It has been exactly one year to the day since I officially started working on EmberGrep (there was a lot of planning before I settled on the domain but that's how I'm keeping track) Now I have more exciting news to share!

Starting next week I will be a Front End Engineering instructor at the Iron Yard campus in Little Rock. This will be a huge change in pace for me for the better as I will get to take my passion for teaching from a night and weekend hobby with EmberGrep to a full time pursuit. For the community this means that I will be able to spend more time focusing on Open Source, research, and teaching. But to get in to some more specifics, I'll break things down by some of the projects I'm most involved in and how I see the next few months panning out.

Ember.js and Modern Web

Ember.js will be at the heart and finish off the course that I will be teaching and is embraced by a few of the other Iron Yard instructors.
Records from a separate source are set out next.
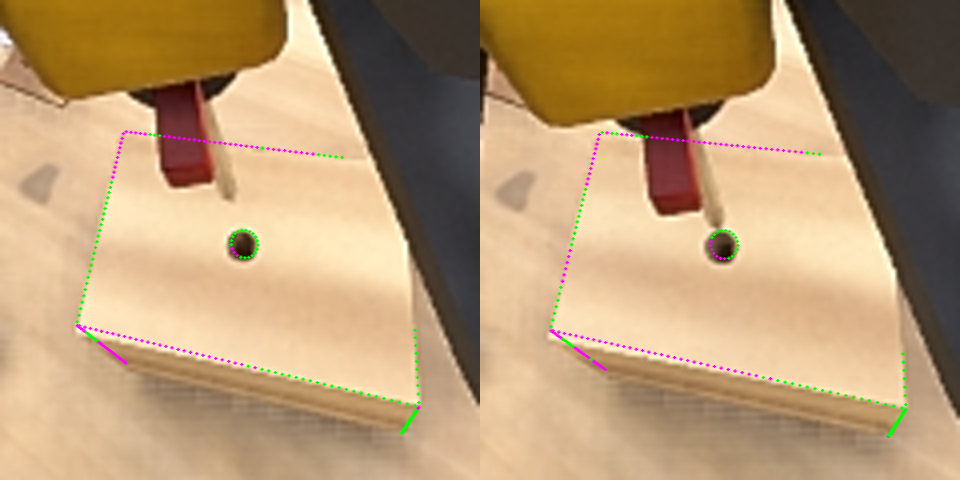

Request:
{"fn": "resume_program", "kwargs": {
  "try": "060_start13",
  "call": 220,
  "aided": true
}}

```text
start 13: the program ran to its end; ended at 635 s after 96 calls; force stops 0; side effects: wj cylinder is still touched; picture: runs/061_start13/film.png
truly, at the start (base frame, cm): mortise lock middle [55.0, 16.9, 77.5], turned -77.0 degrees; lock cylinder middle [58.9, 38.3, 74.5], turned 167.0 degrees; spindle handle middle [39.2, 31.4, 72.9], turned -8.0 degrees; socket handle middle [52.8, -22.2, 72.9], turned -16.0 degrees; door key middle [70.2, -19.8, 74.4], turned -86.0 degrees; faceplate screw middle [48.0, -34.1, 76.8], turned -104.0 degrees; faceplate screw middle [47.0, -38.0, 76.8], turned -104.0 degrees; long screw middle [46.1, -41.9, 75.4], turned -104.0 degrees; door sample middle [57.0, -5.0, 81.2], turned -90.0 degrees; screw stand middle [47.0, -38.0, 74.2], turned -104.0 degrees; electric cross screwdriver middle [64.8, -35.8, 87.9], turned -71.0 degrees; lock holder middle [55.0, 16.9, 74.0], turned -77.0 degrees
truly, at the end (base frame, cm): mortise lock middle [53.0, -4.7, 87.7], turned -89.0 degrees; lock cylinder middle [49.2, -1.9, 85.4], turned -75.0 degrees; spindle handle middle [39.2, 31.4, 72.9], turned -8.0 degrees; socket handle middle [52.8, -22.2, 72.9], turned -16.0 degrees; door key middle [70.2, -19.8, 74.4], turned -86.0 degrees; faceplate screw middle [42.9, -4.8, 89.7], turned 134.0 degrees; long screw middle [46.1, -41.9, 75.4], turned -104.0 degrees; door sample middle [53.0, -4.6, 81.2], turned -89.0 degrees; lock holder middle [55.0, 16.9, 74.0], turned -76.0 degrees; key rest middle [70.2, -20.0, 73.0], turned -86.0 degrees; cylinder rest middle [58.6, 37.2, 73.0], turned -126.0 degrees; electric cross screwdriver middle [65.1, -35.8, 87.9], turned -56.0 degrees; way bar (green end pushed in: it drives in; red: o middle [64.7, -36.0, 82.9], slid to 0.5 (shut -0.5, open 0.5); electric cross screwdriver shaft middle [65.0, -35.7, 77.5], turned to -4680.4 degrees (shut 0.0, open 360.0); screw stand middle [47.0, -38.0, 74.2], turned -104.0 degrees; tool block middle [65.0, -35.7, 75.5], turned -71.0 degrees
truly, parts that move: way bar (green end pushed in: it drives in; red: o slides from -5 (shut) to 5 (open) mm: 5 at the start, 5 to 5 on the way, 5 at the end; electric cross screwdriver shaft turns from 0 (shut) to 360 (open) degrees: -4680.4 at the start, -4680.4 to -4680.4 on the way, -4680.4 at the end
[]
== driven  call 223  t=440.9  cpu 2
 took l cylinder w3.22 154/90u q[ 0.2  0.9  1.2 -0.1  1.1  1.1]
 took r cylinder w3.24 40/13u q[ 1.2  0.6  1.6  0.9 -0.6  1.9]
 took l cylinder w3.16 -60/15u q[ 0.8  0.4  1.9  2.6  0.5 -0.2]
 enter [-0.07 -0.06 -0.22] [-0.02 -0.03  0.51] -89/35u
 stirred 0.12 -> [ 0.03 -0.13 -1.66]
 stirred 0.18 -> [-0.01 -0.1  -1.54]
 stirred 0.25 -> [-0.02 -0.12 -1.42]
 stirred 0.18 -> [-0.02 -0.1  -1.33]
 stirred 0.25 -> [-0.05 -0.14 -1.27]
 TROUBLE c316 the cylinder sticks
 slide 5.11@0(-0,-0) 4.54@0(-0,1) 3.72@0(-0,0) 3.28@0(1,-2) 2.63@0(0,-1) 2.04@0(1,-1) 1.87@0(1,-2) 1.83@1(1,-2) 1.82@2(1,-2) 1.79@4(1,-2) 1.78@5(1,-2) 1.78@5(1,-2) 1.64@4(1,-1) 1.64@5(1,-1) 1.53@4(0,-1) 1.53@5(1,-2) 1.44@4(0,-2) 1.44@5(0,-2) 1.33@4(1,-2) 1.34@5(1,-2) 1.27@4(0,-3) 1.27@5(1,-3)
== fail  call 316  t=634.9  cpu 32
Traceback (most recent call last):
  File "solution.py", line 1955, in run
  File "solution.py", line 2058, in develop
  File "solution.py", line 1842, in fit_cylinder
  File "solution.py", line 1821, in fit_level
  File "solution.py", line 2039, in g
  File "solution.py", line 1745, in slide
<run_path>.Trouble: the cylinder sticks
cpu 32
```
I hope that this will lead me to be more actively involved in the Ember.js community as a whole and on a more consistent basis. Also, being in the trenches teaching Ember.js and Javascript to new developers will give me some great insight that I hope to bring back to my communication with the core team. Because I hope to see more common problems and solutions, I also hope to be more active in the addon community to support, document, and create addons for the Ember.js community. Meetups… I'm not saying they're definitely gonna happen but… If I have my ideal situation, Little Rock will have a cool new Modern Web meetup (focusing on interactive JS driven applications).

EmberGrep

Because my classes will be focused on Javascript and Ember.js I will hopefully have less of a division between my in person teaching and EmberGrep when compared to client work. For the immediate future, I am still needing get settled in to these big changes so I can't announce any immediate release dates. I will continuing work on the education platform which is already backing up EmberGrep as well as new materials and lessons. And as always, I will continue to support and update the courses and any questions you might have about Ember via email or Twitter.

Laravel & PHP

Over the last two years I have had the privilege of being part of the Laravel and PHP communities. I don't want this to come to an end. Laravel still backs many of my projects and I advise a lot of devs to pick it when looking for a full featured server framework. Right now, I hope to once again become active on Github and IRC as well as in the community in general. This being said, less of my day-to-day work will be active application development in Laravel, so it is quite possible that I will not no broader questions about PHP or new packages in the Laravel world.

Express.js

Last fall, I dove head first into more serious development with Express.js. There's a lot that I loved: the high availability, the flexibility, and the new paradigm coming from PHP (which is different in a lot of ways not just Async). But, there's a lot of room for learning and research. Node.js is still the Wild West when it comes to convention driven applications. So, I hope to fill in more of these gaps: answer the questions and create conventions similar to what I covered in 0-60 Express.js.

TLDR;

This is a huge change for me and I couldn't be more excited! I plan on being more active in the different communities that I'm in and spend more time really getting to know people and their needs.